Cover of Petr Stančík’s Pérák. Pérák is crouching in the top left-hand corner of the cover.

Cover of Petr Stančík’s Pérák (Brno, 2008), YF.2008.a.33809

Being a symbol of Czech resistance against Nazi Germany, Pérák was an important part of Czech wartime culture. While he was almost certainly an imaginary character rather than a real person, he provided Czech civilians with hope and a feeling that someone out there was protecting them against the Nazi occupiers. Although his activity ceased completely with the end of the war, the career of Pérák as an urban legend was not over, and since then he has evolved from a hero of gossip stories into part of Czech popular culture, including cartoon animations, comic books and novels.

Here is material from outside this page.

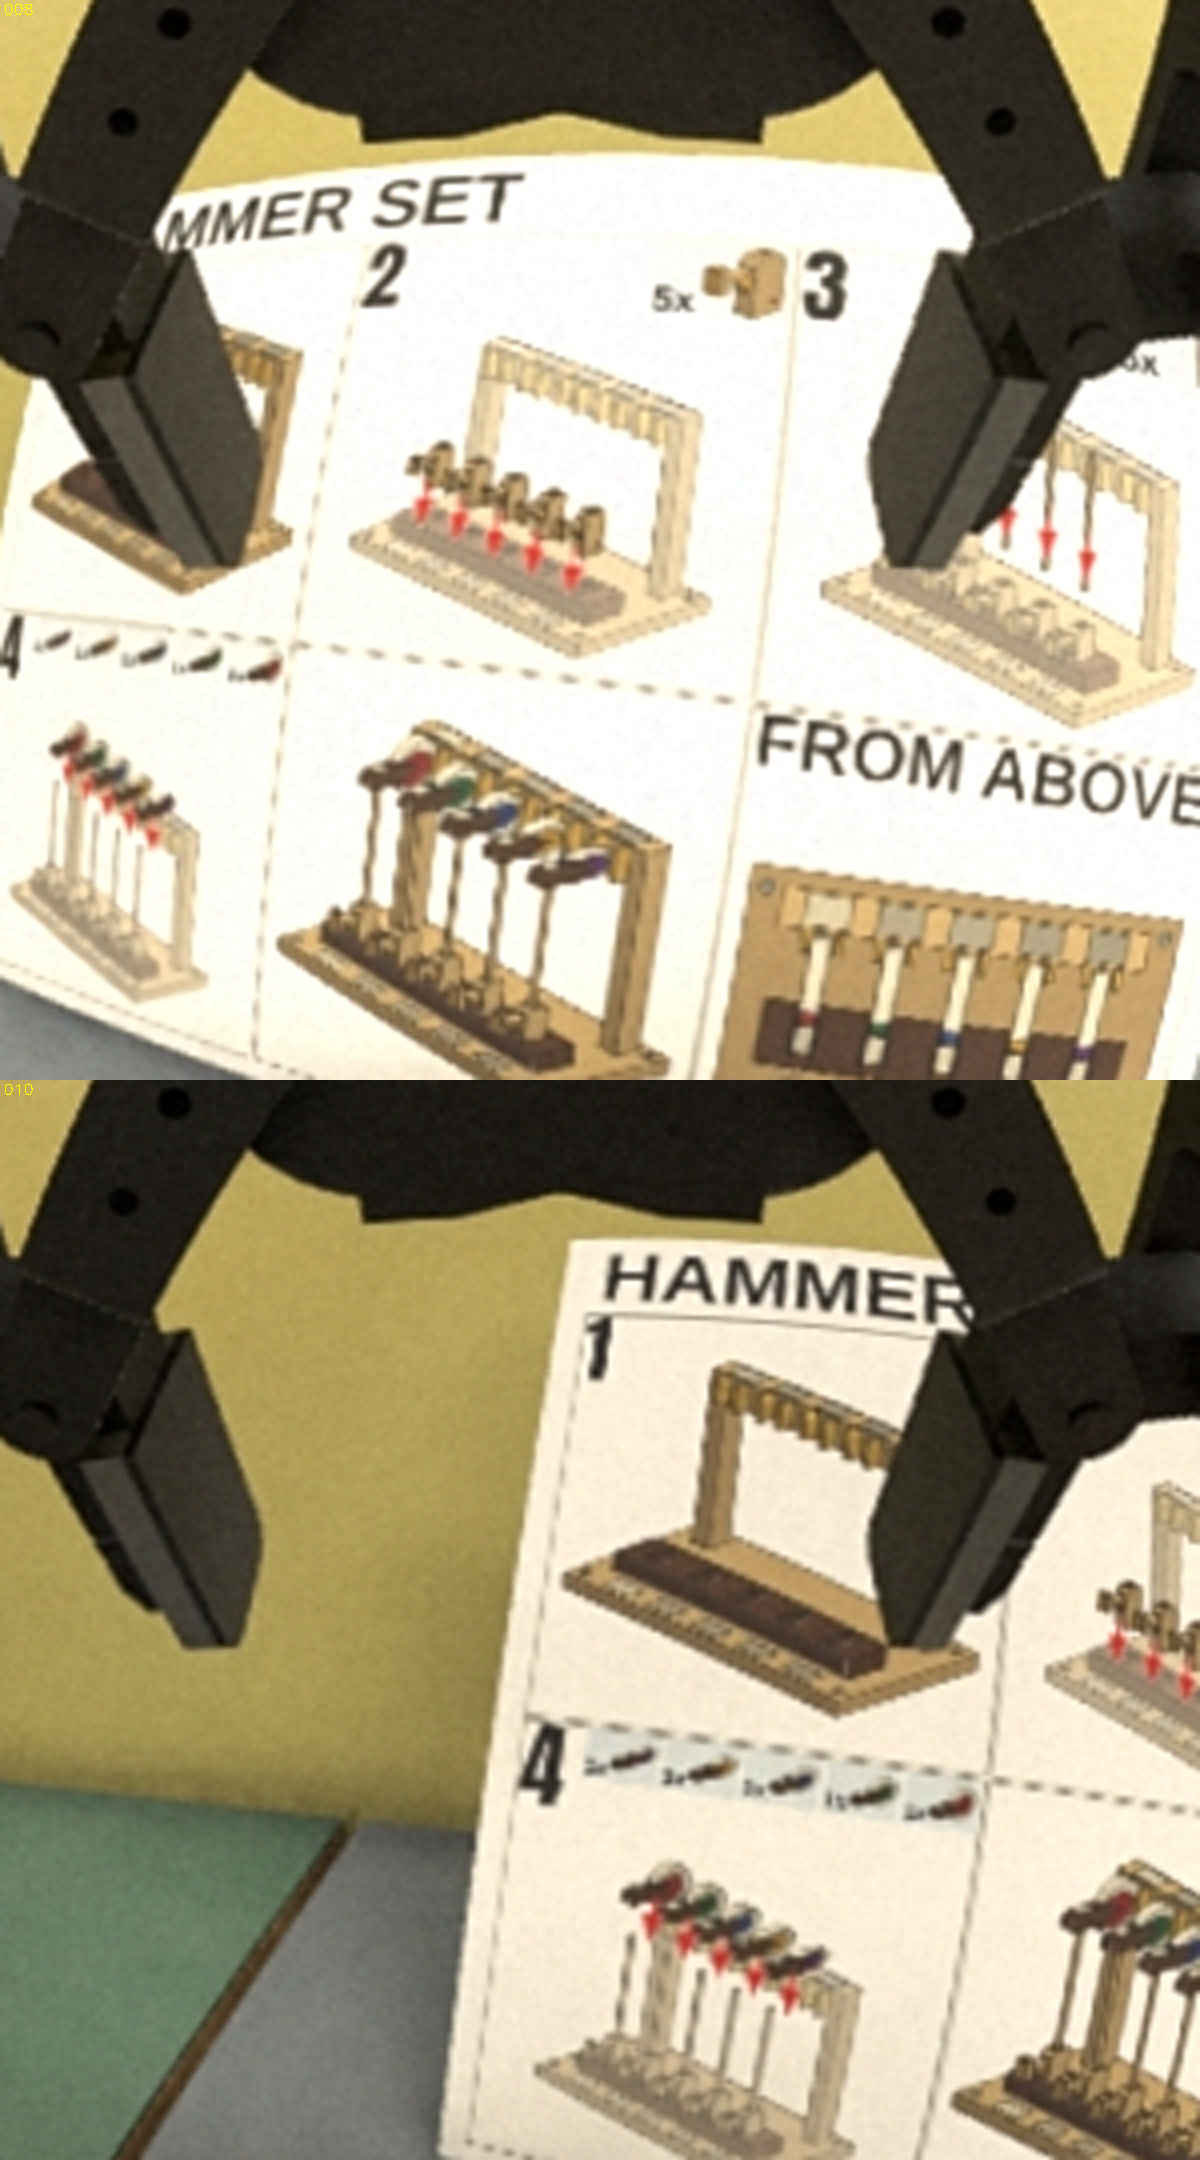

Cover of magazine Pionýr. Cover of magazine Pionýr is depicted here as a boy with springs on his feat jumping through the night sky.

Cover of magazine Pionýr (May 1980) reproduced in Petr Janeček, Mýtus o pérákovi

Being a symbol of resistance against the oppressor, the character of the Spring Man has been adopted by various political movements, including Czech nationalists, anti-globalists and anti-fascists - and in this way, the same spectre turned superhero has fought different enemies for the past eighty years.

An antifascist sticker with Pérák reproduced in Petr Janeček, Mýtus o pérákovi

An antifascist sticker with Pérák reproduced in Petr Janeček, Mýtus o pérákovi

Zuzanna Krzemien, SEE Cataloguer

References/Further reading

Petr Janeček, Mýtus o pérákovi. Městská legenda mezi folklorem a populární kulturou (Prague, 2017). Awaiting shelfmark.